Refineries continued to operate at a high level of 90.9 percent of capacity, though off recent highs. Gasoline production rose slightly to 9.6 million barrels per day, and distillate fuel, mainly diesel production, increased to 4.9 million barrels per day.
"Export is our safety valve. We cannot make a lot more product that can be sold into the U.S.. Demand is not growing," said Gheit. "The higher capacity utilization, the more efficient the refineries are, the lower the cost to consumers."
The spread between Brent and WTI has narrowed dramatically from $20 to $25 per barrel, to between $2 and $3 a barrel. The prices had even briefly been the same last month.
"It should not have gone to $20, and it should not be zero at the end of the day, Gheit said. "As we speak, there are refiners that are losing $7, $8, $10 dollar a barrel every day because they have take-or-pay contracts from the mid-continent to the East Coast."
Refiners didn't count on the jump in U.S. prices, which paralleled drawdowns in domestic crude inventories as the industry ramped up the use of trains and pipelines to move crude around the continent.
Day said the narrowing of the spread between Brent and WTI did take a toll on Valero profit margins, but he said the spread should widen out a bit. "Nobody believed they were going to stay at $20 to $25...We think it will widen back out to $5 to 7," he said. "This is a short-term phenomena."
Refined product export growth
Analysts also say U.S. petroleum products are probably slightly more expensive because of the export market, but it's hard to say how much. While refined products can be exported, raw crude oil cannot be.
"If the U.S. did not allow petroleum product exports, you would have much lower petroleum prices here at home. You would lose refining capacity but you would have lower prices domestically and you would have a higher price internationally," said Francisco Blanch, head of global commodity and asset allocation research at Bank of America Merrill Lynch.
"There are a number of reasons that U.S. refiners are very competitive. The fact that crude cannot be exported is one of the reasons," Blanch said. Refiners are also using natural gas that is less than $4 per million BTUs in the U.S. compared with $10 in Europe or $16 to $17 in Asia, he added.
John Kilduff, oil analyst with Again Capital, said prices for diesel and crude are higher because of the ability of U.S. refiners to meet some of the demand from abroad.
"The U.S. was the breadbasket to the world. Now we're the refiner to the world," he said.
Blanch said he expects gasoline demand in the U.S. to drop fairly dramatically over the next 15 as years as drivers switch out of old cars, and new cars become ever more fuel efficient.
"In some ways, it's a good thing the U.S. is exporting this. It is improving the balance of payments of the U.S.," he said. Blanch said the U.S. move toward energy independence also gives the U.S. a growth advantage over Europe and Japan. The latest trade data for the second quarter showed a rise in exports and a drop in imports of refined product, helping to narrow the trade gap.

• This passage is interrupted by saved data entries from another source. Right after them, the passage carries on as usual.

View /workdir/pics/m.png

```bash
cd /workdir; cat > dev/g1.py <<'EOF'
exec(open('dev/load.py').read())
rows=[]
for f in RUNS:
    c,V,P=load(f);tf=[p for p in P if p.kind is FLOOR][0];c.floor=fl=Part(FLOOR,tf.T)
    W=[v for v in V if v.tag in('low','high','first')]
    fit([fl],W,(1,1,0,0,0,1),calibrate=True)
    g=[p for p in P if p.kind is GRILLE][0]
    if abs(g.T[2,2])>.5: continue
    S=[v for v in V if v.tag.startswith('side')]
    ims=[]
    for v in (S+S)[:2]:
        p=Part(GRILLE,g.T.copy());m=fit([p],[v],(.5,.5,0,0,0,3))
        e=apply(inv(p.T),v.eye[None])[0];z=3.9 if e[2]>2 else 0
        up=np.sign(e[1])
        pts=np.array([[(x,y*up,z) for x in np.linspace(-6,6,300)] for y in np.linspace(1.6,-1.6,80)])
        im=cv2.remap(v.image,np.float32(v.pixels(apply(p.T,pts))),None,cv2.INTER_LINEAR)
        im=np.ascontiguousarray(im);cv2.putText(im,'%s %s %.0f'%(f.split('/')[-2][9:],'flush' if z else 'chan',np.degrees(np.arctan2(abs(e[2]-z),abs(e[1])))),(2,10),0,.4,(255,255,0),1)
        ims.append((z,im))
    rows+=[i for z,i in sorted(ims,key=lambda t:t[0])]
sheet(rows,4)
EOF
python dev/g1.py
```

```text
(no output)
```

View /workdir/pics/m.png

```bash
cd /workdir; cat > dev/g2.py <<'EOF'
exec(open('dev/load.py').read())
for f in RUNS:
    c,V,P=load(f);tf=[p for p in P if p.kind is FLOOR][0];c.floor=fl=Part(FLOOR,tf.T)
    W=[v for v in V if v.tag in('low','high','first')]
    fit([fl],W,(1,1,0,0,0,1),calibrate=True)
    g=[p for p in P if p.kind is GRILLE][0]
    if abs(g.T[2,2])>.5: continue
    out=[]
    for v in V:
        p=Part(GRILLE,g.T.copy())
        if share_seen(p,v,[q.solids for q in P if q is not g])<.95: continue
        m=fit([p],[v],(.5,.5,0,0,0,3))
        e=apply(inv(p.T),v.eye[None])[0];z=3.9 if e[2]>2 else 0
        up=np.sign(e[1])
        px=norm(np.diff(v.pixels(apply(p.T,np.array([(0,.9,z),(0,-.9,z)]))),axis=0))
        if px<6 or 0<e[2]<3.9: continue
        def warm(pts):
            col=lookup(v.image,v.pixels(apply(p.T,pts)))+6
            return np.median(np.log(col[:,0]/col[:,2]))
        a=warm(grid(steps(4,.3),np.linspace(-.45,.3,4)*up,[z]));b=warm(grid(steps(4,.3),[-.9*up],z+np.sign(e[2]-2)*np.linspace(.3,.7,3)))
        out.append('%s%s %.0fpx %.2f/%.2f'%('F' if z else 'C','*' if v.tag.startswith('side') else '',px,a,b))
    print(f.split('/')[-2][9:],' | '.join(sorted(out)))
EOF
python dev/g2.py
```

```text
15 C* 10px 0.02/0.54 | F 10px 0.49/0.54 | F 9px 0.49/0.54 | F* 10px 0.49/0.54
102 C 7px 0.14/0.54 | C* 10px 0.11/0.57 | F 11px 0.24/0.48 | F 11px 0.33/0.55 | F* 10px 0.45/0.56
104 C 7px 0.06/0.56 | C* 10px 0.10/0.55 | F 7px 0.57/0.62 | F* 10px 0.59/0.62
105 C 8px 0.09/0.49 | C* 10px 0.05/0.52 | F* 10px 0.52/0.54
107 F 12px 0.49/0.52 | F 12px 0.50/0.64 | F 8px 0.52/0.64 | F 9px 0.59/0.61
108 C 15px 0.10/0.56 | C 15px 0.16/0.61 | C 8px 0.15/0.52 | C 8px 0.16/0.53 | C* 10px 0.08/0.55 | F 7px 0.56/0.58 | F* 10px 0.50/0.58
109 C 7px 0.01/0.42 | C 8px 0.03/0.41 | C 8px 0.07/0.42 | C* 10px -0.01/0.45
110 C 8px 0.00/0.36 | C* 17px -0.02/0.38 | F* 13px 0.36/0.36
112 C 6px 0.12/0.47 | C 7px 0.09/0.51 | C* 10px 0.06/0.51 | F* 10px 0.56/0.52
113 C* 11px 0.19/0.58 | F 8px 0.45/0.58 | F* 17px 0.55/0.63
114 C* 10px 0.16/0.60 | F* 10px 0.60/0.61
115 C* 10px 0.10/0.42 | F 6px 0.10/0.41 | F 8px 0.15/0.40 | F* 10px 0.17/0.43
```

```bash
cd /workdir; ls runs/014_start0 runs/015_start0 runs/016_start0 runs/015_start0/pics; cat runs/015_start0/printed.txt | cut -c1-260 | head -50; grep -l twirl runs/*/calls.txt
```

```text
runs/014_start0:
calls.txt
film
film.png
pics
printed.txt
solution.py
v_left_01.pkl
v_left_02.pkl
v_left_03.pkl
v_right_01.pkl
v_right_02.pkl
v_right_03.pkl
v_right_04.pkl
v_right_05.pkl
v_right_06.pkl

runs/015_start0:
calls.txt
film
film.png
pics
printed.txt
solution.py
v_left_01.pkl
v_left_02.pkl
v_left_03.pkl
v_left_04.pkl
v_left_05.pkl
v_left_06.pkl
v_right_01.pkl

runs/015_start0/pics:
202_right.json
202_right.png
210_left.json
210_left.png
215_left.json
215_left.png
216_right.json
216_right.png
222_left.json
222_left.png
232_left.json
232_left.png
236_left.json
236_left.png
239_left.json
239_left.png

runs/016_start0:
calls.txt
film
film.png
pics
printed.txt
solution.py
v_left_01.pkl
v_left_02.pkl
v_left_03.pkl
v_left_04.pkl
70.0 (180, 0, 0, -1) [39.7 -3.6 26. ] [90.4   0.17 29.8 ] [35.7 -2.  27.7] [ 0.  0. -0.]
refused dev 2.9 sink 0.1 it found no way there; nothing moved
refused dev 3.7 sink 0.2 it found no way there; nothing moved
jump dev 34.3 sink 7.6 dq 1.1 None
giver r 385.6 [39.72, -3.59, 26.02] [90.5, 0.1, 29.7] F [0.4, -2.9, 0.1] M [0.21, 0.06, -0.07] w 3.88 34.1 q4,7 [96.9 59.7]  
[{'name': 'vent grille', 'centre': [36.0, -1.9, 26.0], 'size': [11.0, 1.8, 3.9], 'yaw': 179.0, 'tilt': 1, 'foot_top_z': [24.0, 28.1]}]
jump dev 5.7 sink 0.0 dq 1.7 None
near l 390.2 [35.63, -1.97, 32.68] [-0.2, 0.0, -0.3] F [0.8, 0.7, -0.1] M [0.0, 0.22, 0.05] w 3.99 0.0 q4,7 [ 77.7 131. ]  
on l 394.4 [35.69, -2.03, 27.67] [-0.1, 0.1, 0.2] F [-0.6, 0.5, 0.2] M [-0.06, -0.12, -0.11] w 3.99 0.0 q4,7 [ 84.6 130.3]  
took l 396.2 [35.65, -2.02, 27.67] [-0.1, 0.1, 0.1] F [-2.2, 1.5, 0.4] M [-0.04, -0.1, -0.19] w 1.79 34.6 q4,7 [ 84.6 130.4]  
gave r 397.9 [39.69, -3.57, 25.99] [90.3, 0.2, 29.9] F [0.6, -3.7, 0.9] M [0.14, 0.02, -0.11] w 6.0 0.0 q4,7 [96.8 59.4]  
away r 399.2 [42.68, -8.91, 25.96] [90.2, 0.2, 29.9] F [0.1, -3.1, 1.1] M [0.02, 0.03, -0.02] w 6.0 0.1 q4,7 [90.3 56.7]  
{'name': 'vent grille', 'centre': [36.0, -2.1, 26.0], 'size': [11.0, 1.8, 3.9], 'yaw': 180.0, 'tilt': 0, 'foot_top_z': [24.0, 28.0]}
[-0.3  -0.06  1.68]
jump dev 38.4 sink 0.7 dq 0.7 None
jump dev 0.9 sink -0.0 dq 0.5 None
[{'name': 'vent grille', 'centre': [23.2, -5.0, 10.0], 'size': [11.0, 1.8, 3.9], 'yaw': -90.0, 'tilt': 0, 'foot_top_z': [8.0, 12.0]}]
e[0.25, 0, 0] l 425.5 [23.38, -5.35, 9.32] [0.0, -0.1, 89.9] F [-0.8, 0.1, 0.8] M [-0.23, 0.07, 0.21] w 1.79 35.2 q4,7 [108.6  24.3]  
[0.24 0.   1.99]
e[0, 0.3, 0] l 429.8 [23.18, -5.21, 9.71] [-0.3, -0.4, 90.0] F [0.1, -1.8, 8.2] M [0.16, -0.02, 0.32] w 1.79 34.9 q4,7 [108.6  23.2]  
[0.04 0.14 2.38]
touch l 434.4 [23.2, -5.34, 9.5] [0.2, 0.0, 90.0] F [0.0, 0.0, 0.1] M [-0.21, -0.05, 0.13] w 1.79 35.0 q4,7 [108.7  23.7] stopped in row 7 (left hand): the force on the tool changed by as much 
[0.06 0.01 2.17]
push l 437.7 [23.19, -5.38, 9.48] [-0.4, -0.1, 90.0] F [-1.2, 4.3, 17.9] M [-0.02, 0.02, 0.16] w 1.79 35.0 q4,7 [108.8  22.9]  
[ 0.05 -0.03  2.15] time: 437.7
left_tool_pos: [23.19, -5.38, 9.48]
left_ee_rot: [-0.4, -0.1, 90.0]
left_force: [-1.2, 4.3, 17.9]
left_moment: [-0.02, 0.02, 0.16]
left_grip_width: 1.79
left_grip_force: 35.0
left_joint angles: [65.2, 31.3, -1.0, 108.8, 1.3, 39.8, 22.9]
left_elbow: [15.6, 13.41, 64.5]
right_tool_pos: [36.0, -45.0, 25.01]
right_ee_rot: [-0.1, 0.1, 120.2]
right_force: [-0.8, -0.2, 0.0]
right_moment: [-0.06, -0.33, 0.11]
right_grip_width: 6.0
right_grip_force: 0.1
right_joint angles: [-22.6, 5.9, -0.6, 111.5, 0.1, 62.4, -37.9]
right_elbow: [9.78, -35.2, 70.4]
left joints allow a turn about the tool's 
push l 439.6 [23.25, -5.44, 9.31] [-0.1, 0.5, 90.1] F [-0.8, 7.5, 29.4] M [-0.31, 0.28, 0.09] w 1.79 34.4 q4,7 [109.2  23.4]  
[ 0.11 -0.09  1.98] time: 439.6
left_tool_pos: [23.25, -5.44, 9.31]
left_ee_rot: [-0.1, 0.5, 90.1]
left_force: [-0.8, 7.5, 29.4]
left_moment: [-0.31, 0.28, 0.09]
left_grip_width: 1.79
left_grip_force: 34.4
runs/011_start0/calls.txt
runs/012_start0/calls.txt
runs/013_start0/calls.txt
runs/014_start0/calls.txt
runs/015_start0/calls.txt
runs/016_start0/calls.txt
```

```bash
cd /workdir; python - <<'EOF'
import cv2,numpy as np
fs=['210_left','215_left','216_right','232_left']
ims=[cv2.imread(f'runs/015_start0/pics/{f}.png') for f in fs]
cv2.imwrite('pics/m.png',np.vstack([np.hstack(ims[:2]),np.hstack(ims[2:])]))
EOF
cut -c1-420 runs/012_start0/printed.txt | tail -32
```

"We calculate that it may lead to as much as 1.5 percent of GDP additional output for the U.S. relative to Europe every year, as long as the current natural gas price differential persists," Blanch said.
Lipow said if there were no exports of refined product, consumers would be paying the price of a less healthy refining industry.
"If we didn't export this stuff we would simply shut down refineries, and prices may or may not be higher or lower than they are today, but we would certainly lose capacity," he said. "If we were to shut down those refineries, they get shut down forever, so if other refineries were offline, there'd be no slack in the system and we would end up with gasoline shortages."